Useful marker for the estimation of a recombination pair in the partial azoospermia factor c (gr/gr) deletion using quantitative real‐time polymerase chain reaction

Background and aims:  Azoospermia factor c (AZFc) microdeletions are associated with male infertility and are caused by intrachromosal recombination between homologous repetitive sequence segments. Partial AZFc deletion (gr/gr) has been reported in male factor infertility. In the present study, we established detecting the copy number using quantitative real‐time polymerase chain reaction (qRT‐PCR) with the genome DNA, and assessed the association of the recombination pair set of gr/gr deletion and deleted in azoospermia copies. Furthermore, we determined the clinical significance of differential recombination patterns of gr/gr deletion, and compared them with azoospermia and proven fertile volunteers, with both groups having gr/gr deleted Japanese subjects. Materials and methods:  A total of 16 Japanese subjects with idiopathic azoospermia, and 13 proven fertile men with gr/gr deletion, were studied. qRT‐PCR was used for the estimation of an identical site number.
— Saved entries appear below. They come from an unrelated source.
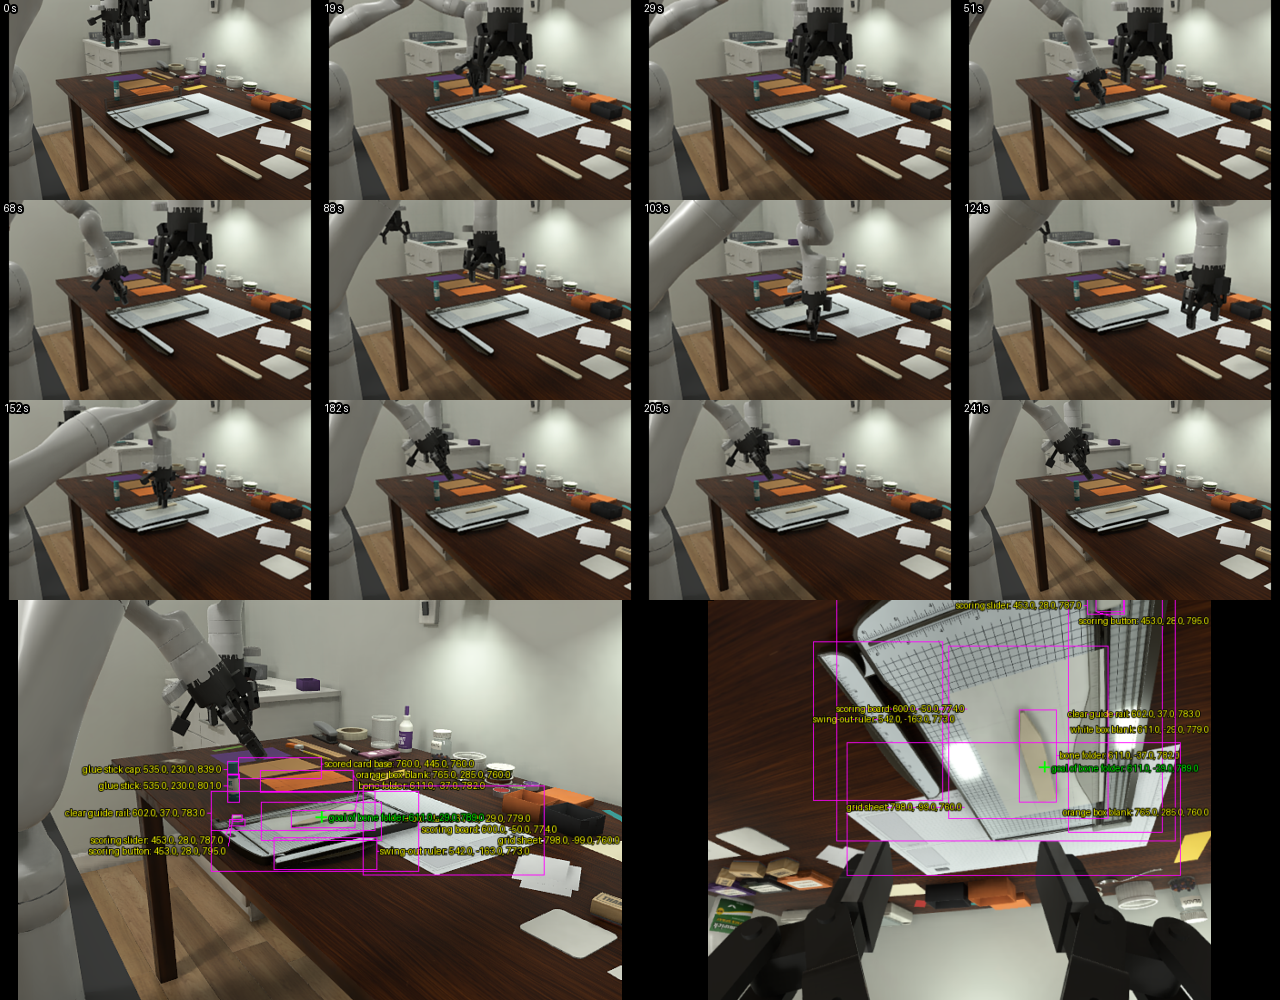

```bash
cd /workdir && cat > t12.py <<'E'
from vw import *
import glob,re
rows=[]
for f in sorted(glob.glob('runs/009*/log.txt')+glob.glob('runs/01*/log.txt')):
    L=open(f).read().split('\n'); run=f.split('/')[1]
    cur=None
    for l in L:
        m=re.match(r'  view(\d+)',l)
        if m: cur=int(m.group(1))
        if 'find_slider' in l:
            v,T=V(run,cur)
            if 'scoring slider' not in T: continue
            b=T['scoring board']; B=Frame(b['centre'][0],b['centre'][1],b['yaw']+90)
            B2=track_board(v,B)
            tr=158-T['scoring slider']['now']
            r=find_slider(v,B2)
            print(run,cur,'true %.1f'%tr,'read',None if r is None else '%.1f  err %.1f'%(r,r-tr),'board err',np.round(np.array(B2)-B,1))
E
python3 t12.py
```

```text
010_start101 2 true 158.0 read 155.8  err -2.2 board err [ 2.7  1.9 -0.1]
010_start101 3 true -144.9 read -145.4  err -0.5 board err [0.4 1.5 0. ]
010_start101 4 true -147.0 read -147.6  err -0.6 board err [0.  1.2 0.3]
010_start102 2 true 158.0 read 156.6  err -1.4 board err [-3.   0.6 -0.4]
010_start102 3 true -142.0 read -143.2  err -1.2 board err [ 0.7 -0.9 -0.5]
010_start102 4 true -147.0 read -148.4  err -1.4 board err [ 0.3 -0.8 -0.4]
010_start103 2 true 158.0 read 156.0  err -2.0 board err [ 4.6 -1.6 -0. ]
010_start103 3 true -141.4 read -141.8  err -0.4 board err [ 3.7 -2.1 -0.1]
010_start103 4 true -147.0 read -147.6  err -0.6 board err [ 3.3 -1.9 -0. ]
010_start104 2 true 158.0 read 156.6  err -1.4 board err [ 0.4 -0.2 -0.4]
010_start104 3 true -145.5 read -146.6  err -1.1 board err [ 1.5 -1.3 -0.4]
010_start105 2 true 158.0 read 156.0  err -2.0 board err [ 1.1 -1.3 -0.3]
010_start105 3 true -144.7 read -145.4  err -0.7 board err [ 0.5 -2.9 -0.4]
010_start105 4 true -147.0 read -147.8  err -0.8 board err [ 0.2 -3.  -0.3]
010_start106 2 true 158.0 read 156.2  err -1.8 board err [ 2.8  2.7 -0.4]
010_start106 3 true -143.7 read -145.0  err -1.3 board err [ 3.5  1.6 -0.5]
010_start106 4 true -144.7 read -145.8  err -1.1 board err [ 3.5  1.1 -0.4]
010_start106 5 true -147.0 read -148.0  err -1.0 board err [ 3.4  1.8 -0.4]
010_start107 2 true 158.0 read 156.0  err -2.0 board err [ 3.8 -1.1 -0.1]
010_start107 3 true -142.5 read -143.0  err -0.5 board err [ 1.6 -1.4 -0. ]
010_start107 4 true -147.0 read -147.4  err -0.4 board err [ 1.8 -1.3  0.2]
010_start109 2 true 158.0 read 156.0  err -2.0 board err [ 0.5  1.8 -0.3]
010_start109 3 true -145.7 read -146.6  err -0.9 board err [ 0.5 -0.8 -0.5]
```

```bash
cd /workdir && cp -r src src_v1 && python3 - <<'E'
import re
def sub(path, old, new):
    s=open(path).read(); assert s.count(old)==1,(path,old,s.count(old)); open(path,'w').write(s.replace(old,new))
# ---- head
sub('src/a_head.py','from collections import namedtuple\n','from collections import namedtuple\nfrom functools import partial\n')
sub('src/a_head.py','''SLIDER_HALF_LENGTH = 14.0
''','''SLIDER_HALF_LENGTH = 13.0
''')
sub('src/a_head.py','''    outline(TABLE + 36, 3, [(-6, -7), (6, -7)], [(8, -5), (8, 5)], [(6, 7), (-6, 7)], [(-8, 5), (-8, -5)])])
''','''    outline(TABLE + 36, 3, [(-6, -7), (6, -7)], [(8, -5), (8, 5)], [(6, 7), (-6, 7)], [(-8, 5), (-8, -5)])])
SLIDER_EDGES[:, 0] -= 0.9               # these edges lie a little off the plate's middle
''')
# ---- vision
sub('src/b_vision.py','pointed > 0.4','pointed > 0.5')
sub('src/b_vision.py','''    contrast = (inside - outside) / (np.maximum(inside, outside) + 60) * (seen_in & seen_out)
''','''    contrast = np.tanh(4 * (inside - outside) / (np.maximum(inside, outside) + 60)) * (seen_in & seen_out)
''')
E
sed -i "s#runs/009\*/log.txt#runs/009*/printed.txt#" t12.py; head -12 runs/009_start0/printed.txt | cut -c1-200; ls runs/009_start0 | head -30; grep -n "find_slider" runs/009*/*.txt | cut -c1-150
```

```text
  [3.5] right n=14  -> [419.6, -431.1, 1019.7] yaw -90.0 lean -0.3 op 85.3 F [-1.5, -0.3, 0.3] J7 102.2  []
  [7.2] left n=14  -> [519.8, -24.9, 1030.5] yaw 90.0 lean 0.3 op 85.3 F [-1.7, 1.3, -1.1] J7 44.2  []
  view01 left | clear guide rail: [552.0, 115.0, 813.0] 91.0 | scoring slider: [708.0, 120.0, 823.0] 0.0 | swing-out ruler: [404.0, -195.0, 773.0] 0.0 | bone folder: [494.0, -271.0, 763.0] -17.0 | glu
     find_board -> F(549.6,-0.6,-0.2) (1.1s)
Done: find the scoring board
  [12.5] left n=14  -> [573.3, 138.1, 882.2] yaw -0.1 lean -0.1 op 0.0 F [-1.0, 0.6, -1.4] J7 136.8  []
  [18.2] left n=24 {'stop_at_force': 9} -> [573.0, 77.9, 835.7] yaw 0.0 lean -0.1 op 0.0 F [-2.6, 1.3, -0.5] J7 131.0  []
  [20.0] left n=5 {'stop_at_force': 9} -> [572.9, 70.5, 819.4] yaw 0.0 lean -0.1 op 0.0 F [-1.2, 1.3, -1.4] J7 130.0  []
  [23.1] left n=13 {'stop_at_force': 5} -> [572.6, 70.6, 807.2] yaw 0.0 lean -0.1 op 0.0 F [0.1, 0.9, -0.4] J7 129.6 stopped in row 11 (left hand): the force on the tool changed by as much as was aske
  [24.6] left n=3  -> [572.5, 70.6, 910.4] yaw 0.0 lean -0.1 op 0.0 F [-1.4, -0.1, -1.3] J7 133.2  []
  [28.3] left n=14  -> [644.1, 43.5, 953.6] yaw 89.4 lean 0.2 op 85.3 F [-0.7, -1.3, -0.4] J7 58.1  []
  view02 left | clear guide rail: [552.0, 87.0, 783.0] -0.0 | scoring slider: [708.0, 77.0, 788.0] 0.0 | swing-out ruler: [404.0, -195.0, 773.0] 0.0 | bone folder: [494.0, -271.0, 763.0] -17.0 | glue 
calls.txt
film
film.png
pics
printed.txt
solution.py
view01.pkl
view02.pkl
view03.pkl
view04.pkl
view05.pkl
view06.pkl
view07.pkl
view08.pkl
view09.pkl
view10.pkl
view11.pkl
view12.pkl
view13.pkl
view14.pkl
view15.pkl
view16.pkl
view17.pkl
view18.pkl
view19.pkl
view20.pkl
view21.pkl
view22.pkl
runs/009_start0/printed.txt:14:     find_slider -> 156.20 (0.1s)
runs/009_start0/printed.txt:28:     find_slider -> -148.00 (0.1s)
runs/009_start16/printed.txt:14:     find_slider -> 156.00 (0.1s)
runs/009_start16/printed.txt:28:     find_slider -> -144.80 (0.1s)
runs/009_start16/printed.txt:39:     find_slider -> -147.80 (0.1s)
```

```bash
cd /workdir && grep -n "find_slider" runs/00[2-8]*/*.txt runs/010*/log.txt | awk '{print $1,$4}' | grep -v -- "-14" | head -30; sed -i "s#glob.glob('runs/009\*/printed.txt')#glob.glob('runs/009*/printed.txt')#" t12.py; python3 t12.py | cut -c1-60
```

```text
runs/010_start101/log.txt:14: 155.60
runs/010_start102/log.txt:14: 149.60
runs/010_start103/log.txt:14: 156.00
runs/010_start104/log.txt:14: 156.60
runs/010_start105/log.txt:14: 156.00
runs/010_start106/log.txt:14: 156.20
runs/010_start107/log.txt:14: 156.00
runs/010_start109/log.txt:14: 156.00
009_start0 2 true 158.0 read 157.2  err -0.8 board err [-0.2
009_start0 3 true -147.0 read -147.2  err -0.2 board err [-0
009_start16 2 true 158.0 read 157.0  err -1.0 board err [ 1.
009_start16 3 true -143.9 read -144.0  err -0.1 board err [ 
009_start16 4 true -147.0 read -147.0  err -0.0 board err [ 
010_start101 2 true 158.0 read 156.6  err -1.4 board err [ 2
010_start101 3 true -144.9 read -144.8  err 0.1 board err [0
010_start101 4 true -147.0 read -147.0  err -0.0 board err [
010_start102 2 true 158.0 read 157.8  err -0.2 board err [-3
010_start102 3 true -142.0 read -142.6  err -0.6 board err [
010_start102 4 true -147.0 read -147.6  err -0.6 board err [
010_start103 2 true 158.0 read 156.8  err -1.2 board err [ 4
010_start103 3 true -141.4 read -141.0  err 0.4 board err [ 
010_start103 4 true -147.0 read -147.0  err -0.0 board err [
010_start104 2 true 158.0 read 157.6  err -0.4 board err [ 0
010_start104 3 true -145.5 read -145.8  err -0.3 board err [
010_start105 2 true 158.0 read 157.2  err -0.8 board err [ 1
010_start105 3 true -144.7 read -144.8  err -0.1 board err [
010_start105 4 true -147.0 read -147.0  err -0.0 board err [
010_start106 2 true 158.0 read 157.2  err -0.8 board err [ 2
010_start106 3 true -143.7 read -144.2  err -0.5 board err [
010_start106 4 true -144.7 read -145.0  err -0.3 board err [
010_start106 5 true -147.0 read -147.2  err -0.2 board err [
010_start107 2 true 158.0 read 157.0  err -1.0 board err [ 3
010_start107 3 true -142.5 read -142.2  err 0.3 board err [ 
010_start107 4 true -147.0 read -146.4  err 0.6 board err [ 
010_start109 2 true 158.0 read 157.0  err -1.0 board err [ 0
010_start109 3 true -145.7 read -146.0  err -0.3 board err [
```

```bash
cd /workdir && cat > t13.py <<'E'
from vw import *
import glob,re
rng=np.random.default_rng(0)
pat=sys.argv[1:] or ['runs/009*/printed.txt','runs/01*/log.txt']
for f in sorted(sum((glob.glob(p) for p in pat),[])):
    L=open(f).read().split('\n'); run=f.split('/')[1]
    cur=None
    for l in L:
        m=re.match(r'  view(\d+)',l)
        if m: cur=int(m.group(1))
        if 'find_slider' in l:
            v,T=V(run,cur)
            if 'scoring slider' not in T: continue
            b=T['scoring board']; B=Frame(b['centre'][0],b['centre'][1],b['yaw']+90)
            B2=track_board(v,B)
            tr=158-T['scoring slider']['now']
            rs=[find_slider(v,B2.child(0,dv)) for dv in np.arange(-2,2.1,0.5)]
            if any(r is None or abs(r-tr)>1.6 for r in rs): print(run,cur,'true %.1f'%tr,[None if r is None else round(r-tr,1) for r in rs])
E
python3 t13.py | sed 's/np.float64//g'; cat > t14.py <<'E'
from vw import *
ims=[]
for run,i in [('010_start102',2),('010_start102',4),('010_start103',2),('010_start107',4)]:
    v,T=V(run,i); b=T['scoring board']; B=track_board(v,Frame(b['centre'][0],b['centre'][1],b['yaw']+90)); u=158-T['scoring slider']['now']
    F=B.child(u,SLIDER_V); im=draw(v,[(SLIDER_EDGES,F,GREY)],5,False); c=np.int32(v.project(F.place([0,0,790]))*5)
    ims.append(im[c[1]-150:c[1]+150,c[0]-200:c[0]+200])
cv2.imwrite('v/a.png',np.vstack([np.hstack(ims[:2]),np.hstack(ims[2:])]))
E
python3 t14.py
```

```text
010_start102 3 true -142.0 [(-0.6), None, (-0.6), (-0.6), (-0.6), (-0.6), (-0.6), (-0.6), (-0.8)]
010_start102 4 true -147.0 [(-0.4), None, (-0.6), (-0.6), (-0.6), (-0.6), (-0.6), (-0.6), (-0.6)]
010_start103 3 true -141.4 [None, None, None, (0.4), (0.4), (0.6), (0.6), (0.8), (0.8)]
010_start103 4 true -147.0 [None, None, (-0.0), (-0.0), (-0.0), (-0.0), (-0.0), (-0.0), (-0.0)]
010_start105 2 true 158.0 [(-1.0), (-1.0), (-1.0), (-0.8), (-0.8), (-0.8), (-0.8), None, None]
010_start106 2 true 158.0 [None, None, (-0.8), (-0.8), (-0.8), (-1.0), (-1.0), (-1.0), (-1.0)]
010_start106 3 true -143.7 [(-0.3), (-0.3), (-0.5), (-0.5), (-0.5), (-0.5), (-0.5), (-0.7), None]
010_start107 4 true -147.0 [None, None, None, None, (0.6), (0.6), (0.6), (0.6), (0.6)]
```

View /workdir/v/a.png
Results:  The g1/g2 deletion was found in 69.2% (9/13) in proven fertile men and in 75% (12/16) of idiopathic infertile men. The gr/gr deletion could result in the recombination of g1/g2 segments. Furthermore, there was no difference in the position of deletion between azoospermic patients and controls ( P  = 0.59). Conclusion:  There was no association between the loss of DAZ cluster and azoospermia in gr/gr deletion. This suggests that most of the partial deletions are neutral variants.